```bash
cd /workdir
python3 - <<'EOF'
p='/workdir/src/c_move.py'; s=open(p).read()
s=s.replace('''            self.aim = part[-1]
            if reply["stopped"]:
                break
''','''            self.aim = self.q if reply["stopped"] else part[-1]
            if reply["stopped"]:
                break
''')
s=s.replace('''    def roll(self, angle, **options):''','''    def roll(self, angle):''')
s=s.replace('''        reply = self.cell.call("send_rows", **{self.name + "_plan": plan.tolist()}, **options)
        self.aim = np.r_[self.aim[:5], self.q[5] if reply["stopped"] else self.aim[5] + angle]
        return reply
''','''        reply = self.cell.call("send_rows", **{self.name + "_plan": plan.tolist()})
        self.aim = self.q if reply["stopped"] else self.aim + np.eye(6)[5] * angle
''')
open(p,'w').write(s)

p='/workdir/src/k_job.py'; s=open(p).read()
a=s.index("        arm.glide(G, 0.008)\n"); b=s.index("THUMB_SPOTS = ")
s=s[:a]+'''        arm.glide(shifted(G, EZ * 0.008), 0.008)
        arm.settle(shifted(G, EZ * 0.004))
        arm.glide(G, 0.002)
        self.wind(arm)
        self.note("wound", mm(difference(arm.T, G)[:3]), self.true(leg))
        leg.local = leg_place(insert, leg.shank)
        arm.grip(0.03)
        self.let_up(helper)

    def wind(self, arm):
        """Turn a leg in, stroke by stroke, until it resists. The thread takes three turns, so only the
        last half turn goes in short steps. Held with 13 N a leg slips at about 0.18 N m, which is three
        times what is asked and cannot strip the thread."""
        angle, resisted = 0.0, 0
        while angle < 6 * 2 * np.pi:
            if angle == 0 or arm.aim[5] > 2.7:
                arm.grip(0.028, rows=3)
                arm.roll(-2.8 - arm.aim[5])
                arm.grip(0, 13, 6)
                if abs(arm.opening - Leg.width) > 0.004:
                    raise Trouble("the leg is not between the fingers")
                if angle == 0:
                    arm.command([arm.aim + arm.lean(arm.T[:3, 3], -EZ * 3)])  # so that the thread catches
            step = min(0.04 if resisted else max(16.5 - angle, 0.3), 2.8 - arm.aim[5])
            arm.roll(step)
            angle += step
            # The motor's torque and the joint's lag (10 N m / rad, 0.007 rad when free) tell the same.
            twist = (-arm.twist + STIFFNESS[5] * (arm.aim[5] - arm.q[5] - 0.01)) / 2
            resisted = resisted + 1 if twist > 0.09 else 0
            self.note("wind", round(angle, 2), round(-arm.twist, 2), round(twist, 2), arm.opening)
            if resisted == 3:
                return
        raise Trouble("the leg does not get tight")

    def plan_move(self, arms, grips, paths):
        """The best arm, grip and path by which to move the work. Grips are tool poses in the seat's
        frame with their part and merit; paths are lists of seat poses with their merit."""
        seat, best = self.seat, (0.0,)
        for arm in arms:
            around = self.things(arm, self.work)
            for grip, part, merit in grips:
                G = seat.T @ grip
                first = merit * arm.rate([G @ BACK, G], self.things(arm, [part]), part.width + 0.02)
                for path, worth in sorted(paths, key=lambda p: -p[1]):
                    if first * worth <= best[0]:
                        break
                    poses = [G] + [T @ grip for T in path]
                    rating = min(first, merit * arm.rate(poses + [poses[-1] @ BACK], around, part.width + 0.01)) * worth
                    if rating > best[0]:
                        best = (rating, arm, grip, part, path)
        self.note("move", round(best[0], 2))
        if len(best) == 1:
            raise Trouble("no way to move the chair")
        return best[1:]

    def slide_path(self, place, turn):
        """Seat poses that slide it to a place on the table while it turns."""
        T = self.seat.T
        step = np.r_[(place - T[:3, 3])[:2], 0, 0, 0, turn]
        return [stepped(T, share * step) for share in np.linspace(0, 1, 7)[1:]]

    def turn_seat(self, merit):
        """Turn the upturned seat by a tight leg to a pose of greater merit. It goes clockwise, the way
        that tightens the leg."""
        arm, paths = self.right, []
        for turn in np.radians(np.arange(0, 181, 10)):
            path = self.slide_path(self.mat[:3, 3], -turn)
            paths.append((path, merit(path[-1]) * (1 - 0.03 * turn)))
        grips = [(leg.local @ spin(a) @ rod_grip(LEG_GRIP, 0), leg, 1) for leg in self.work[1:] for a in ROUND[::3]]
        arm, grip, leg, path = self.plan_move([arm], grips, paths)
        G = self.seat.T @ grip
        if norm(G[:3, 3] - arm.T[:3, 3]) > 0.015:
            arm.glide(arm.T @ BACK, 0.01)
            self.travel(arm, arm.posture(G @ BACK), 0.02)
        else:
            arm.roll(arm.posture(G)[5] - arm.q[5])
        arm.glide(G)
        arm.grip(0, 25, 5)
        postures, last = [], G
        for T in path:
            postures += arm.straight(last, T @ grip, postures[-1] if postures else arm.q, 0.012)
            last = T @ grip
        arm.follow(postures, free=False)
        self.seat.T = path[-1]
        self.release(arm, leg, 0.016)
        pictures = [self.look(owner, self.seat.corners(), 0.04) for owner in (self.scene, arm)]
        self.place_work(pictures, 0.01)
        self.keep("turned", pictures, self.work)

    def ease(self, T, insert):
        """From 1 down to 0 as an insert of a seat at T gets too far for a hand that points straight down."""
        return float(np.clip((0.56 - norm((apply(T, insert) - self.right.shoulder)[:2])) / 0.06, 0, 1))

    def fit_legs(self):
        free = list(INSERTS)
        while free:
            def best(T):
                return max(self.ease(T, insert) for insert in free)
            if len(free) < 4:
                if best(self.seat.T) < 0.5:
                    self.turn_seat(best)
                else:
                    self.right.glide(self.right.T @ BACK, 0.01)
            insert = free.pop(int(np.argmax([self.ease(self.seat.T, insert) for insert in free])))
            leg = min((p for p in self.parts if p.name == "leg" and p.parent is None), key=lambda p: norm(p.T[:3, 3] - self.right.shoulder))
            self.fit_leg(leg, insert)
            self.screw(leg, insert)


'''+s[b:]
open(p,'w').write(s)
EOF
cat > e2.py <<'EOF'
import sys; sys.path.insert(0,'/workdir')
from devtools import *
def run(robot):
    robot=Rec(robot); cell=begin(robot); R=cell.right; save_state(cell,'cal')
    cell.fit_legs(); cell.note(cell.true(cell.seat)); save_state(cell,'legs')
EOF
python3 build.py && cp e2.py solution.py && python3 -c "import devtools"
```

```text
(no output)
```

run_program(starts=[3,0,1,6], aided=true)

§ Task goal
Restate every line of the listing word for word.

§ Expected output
```bash
cd /workdir
python3 - <<'EOF'
p='/workdir/src/c_move.py'; s=open(p).read()
s=s.replace('''            self.aim = part[-1]
            if reply["stopped"]:
                break
''','''            self.aim = self.q if reply["stopped"] else part[-1]
            if reply["stopped"]:
                break
''')
s=s.replace('''    def roll(self, angle, **options):''','''    def roll(self, angle):''')
s=s.replace('''        reply = self.cell.call("send_rows", **{self.name + "_plan": plan.tolist()}, **options)
        self.aim = np.r_[self.aim[:5], self.q[5] if reply["stopped"] else self.aim[5] + angle]
        return reply
''','''        reply = self.cell.call("send_rows", **{self.name + "_plan": plan.tolist()})
        self.aim = self.q if reply["stopped"] else self.aim + np.eye(6)[5] * angle
''')
open(p,'w').write(s)

p='/workdir/src/k_job.py'; s=open(p).read()
a=s.index("        arm.glide(G, 0.008)\n"); b=s.index("THUMB_SPOTS = ")
s=s[:a]+'''        arm.glide(shifted(G, EZ * 0.008), 0.008)
        arm.settle(shifted(G, EZ * 0.004))
        arm.glide(G, 0.002)
        self.wind(arm)
        self.note("wound", mm(difference(arm.T, G)[:3]), self.true(leg))
        leg.local = leg_place(insert, leg.shank)
        arm.grip(0.03)
        self.let_up(helper)

    def wind(self, arm):
        """Turn a leg in, stroke by stroke, until it resists. The thread takes three turns, so only the
        last half turn goes in short steps. Held with 13 N a leg slips at about 0.18 N m, which is three
        times what is asked and cannot strip the thread."""
        angle, resisted = 0.0, 0
        while angle < 6 * 2 * np.pi:
            if angle == 0 or arm.aim[5] > 2.7:
                arm.grip(0.028, rows=3)
                arm.roll(-2.8 - arm.aim[5])
                arm.grip(0, 13, 6)
                if abs(arm.opening - Leg.width) > 0.004:
                    raise Trouble("the leg is not between the fingers")
                if angle == 0:
                    arm.command([arm.aim + arm.lean(arm.T[:3, 3], -EZ * 3)])  # so that the thread catches
            step = min(0.04 if resisted else max(16.5 - angle, 0.3), 2.8 - arm.aim[5])
            arm.roll(step)
            angle += step
            # The motor's torque and the joint's lag (10 N m / rad, 0.007 rad when free) tell the same.
            twist = (-arm.twist + STIFFNESS[5] * (arm.aim[5] - arm.q[5] - 0.01)) / 2
            resisted = resisted + 1 if twist > 0.09 else 0
            self.note("wind", round(angle, 2), round(-arm.twist, 2), round(twist, 2), arm.opening)
            if resisted == 3:
                return
        raise Trouble("the leg does not get tight")

    def plan_move(self, arms, grips, paths):
        """The best arm, grip and path by which to move the work. Grips are tool poses in the seat's
        frame with their part and merit; paths are lists of seat poses with their merit."""
        seat, best = self.seat, (0.0,)
        for arm in arms:
            around = self.things(arm, self.work)
            for grip, part, merit in grips:
                G = seat.T @ grip
                first = merit * arm.rate([G @ BACK, G], self.things(arm, [part]), part.width + 0.02)
                for path, worth in sorted(paths, key=lambda p: -p[1]):
                    if first * worth <= best[0]:
                        break
                    poses = [G] + [T @ grip for T in path]
                    rating = min(first, merit * arm.rate(poses + [poses[-1] @ BACK], around, part.width + 0.01)) * worth
                    if rating > best[0]:
                        best = (rating, arm, grip, part, path)
        self.note("move", round(best[0], 2))
        if len(best) == 1:
            raise Trouble("no way to move the chair")
        return best[1:]

    def slide_path(self, place, turn):
        """Seat poses that slide it to a place on the table while it turns."""
        T = self.seat.T
        step = np.r_[(place - T[:3, 3])[:2], 0, 0, 0, turn]
        return [stepped(T, share * step) for share in np.linspace(0, 1, 7)[1:]]

    def turn_seat(self, merit):
        """Turn the upturned seat by a tight leg to a pose of greater merit. It goes clockwise, the way
        that tightens the leg."""
        arm, paths = self.right, []
        for turn in np.radians(np.arange(0, 181, 10)):
            path = self.slide_path(self.mat[:3, 3], -turn)
            paths.append((path, merit(path[-1]) * (1 - 0.03 * turn)))
        grips = [(leg.local @ spin(a) @ rod_grip(LEG_GRIP, 0), leg, 1) for leg in self.work[1:] for a in ROUND[::3]]
        arm, grip, leg, path = self.plan_move([arm], grips, paths)
        G = self.seat.T @ grip
        if norm(G[:3, 3] - arm.T[:3, 3]) > 0.015:
            arm.glide(arm.T @ BACK, 0.01)
            self.travel(arm, arm.posture(G @ BACK), 0.02)
        else:
            arm.roll(arm.posture(G)[5] - arm.q[5])
        arm.glide(G)
        arm.grip(0, 25, 5)
        postures, last = [], G
        for T in path:
            postures += arm.straight(last, T @ grip, postures[-1] if postures else arm.q, 0.012)
            last = T @ grip
        arm.follow(postures, free=False)
        self.seat.T = path[-1]
        self.release(arm, leg, 0.016)
        pictures = [self.look(owner, self.seat.corners(), 0.04) for owner in (self.scene, arm)]
        self.place_work(pictures, 0.01)
        self.keep("turned", pictures, self.work)

    def ease(self, T, insert):
        """From 1 down to 0 as an insert of a seat at T gets too far for a hand that points straight down."""
        return float(np.clip((0.56 - norm((apply(T, insert) - self.right.shoulder)[:2])) / 0.06, 0, 1))

    def fit_legs(self):
        free = list(INSERTS)
        while free:
            def best(T):
                return max(self.ease(T, insert) for insert in free)
            if len(free) < 4:
                if best(self.seat.T) < 0.5:
                    self.turn_seat(best)
                else:
                    self.right.glide(self.right.T @ BACK, 0.01)
            insert = free.pop(int(np.argmax([self.ease(self.seat.T, insert) for insert in free])))
            leg = min((p for p in self.parts if p.name == "leg" and p.parent is None), key=lambda p: norm(p.T[:3, 3] - self.right.shoulder))
            self.fit_leg(leg, insert)
            self.screw(leg, insert)


'''+s[b:]
open(p,'w').write(s)
EOF
cat > e2.py <<'EOF'
import sys; sys.path.insert(0,'/workdir')
from devtools import *
def run(robot):
    robot=Rec(robot); cell=begin(robot); R=cell.right; save_state(cell,'cal')
    cell.fit_legs(); cell.note(cell.true(cell.seat)); save_state(cell,'legs')
EOF
python3 build.py && cp e2.py solution.py && python3 -c "import devtools"
```

```text
(no output)
```

run_program(starts=[3,0,1,6], aided=true)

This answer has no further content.